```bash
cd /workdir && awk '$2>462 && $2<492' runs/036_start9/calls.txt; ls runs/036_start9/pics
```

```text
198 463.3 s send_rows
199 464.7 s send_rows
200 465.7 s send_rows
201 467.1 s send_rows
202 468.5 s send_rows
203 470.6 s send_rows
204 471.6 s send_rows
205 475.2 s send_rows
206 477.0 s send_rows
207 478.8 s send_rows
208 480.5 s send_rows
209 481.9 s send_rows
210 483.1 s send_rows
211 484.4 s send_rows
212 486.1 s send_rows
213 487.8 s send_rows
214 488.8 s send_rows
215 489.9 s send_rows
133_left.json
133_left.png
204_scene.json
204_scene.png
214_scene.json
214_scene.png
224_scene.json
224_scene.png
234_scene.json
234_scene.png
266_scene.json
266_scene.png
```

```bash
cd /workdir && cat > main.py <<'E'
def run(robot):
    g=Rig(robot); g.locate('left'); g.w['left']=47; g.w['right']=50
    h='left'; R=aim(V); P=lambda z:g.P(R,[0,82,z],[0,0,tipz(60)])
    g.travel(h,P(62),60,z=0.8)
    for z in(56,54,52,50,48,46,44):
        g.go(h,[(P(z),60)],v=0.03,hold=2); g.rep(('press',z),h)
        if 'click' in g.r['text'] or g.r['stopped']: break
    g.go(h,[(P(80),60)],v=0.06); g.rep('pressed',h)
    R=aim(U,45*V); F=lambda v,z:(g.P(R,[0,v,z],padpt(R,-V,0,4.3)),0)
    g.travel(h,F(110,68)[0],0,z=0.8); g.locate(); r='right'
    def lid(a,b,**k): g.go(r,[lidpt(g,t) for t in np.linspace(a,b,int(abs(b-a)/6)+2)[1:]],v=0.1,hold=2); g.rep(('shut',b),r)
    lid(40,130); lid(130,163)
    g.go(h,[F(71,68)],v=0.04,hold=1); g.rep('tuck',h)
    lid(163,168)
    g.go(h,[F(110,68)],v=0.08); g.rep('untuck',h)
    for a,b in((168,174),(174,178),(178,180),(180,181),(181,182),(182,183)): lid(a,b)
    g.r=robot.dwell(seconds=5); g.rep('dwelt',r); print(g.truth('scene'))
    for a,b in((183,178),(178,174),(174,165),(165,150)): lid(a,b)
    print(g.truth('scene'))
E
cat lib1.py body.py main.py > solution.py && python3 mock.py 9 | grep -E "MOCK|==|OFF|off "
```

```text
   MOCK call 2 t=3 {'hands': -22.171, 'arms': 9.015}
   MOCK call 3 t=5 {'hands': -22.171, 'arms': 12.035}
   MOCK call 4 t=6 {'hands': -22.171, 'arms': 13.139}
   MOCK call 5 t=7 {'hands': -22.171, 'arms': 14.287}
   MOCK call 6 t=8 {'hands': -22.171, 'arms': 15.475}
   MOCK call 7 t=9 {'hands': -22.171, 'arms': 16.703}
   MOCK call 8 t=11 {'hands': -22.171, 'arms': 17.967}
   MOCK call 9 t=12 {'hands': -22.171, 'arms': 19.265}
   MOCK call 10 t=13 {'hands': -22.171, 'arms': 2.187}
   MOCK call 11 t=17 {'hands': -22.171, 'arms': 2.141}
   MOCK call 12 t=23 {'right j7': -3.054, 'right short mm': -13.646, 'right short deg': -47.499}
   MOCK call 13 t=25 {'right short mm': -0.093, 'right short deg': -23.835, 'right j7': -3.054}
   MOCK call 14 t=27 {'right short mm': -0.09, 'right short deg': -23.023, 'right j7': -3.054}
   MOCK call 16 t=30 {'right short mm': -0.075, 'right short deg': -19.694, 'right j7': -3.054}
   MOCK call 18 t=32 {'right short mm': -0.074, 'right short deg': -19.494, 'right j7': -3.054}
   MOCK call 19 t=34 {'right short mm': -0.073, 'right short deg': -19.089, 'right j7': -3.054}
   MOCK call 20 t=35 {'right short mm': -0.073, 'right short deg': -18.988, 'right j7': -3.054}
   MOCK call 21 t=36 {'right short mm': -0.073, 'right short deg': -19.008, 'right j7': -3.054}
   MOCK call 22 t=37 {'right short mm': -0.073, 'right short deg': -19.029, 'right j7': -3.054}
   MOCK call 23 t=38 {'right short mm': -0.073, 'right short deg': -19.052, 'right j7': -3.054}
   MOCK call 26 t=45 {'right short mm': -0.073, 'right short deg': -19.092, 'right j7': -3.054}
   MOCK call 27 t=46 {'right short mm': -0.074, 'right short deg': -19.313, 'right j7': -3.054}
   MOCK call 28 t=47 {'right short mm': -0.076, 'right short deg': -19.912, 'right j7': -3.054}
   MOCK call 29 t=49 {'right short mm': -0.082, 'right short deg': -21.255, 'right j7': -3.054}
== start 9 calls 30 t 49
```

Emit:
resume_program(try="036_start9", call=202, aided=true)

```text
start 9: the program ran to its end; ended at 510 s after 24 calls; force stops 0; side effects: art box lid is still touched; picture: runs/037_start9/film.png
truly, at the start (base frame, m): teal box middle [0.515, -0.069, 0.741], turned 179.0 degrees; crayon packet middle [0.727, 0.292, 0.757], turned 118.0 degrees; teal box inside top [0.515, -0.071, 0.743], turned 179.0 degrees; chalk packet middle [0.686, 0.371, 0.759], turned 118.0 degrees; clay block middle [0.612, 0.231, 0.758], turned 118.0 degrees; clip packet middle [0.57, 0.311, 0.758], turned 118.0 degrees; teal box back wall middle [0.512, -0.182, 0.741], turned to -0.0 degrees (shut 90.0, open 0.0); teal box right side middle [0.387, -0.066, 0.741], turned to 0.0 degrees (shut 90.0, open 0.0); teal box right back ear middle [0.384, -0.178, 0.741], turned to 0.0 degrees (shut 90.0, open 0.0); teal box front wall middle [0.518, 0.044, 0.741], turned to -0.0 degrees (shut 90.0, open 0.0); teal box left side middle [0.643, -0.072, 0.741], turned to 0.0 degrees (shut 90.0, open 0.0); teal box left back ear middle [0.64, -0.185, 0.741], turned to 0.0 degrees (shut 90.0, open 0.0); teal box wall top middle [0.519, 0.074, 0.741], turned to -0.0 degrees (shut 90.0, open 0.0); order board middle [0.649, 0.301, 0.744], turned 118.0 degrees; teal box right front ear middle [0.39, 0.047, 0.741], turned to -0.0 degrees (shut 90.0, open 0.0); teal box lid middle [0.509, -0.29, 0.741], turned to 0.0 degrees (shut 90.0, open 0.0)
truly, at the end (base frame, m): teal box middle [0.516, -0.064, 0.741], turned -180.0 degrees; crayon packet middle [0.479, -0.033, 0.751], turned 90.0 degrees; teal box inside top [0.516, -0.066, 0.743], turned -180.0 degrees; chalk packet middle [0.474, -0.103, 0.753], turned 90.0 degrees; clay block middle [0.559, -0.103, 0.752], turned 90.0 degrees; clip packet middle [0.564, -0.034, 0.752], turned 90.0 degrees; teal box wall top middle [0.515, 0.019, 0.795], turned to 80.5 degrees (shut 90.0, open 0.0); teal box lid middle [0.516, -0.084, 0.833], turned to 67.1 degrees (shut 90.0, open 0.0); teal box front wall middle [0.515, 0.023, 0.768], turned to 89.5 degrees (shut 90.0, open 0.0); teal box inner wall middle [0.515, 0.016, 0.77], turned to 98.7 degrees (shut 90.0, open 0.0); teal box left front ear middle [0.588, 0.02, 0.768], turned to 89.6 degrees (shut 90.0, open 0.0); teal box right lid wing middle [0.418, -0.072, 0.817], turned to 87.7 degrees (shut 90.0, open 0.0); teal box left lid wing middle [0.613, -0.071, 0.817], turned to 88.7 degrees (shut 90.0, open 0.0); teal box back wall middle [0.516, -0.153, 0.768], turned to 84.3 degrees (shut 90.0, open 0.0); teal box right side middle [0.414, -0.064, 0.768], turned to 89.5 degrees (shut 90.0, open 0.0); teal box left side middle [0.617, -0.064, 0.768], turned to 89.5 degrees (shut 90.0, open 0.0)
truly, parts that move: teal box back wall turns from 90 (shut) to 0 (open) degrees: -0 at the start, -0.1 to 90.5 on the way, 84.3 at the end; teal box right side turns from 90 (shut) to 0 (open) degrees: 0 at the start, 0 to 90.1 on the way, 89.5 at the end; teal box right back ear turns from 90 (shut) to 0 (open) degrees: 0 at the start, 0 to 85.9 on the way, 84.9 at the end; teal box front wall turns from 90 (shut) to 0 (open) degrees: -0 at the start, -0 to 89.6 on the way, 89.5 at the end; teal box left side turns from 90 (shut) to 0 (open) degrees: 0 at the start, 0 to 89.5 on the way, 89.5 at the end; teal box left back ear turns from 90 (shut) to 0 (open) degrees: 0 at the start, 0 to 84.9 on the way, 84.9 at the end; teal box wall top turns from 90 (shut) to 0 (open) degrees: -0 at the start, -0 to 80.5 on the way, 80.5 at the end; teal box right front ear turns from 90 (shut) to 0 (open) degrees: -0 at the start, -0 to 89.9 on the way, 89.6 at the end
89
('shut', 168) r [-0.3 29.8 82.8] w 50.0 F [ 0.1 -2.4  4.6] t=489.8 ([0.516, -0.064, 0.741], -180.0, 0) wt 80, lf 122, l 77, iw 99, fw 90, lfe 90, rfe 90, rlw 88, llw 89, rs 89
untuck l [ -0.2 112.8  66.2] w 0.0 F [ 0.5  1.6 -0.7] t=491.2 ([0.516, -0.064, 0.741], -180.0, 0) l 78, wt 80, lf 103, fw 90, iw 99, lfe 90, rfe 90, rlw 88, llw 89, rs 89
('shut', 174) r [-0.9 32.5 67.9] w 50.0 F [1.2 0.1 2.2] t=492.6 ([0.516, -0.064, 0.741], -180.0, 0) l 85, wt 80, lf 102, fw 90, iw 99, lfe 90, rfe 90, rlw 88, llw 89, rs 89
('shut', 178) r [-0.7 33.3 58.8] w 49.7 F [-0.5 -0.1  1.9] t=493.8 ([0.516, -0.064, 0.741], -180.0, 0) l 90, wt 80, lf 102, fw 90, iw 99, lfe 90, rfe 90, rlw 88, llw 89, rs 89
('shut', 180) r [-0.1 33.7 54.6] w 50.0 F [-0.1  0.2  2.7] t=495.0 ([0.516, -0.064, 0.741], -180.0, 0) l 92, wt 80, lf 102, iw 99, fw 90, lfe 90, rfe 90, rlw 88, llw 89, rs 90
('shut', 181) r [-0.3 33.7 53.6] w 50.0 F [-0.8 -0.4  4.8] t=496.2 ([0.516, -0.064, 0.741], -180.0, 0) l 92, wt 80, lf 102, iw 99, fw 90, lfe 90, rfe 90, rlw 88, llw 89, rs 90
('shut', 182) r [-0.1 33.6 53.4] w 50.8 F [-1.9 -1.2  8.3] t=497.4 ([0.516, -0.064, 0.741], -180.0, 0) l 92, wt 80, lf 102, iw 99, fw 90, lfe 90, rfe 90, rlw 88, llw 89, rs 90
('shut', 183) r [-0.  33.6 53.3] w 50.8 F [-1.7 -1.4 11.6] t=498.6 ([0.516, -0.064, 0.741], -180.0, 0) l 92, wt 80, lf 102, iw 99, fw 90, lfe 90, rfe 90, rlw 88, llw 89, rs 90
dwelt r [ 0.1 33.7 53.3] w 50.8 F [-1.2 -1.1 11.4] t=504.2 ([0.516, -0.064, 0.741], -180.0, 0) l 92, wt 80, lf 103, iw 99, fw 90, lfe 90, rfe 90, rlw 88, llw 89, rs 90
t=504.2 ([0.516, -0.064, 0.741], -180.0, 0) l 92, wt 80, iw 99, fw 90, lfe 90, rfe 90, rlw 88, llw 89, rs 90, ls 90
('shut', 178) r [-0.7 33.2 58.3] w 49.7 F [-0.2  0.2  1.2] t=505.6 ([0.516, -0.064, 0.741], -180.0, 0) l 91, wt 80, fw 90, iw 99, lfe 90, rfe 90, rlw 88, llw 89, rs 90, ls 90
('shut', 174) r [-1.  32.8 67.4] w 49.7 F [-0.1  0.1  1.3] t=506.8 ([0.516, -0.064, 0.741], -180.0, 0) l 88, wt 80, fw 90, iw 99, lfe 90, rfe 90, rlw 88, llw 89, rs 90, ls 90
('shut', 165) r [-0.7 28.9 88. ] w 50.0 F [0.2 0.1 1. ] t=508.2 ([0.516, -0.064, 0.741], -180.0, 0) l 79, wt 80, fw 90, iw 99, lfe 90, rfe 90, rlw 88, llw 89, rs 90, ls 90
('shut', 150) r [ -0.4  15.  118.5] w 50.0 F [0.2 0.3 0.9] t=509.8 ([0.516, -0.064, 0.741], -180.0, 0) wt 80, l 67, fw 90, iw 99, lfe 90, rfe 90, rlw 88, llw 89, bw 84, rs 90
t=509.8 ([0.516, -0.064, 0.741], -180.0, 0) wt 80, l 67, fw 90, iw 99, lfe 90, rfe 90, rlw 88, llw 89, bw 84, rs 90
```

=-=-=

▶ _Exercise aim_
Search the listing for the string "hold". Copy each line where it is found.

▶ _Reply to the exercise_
        g.go(h,[(P(z),60)],v=0.03,hold=2); g.rep(('press',z),h)
    def lid(a,b,**k): g.go(r,[lidpt(g,t) for t in np.linspace(a,b,int(abs(b-a)/6)+2)[1:]],v=0.1,hold=2); g.rep(('shut',b),r)
    g.go(h,[F(71,68)],v=0.04,hold=1); g.rep('tuck',h)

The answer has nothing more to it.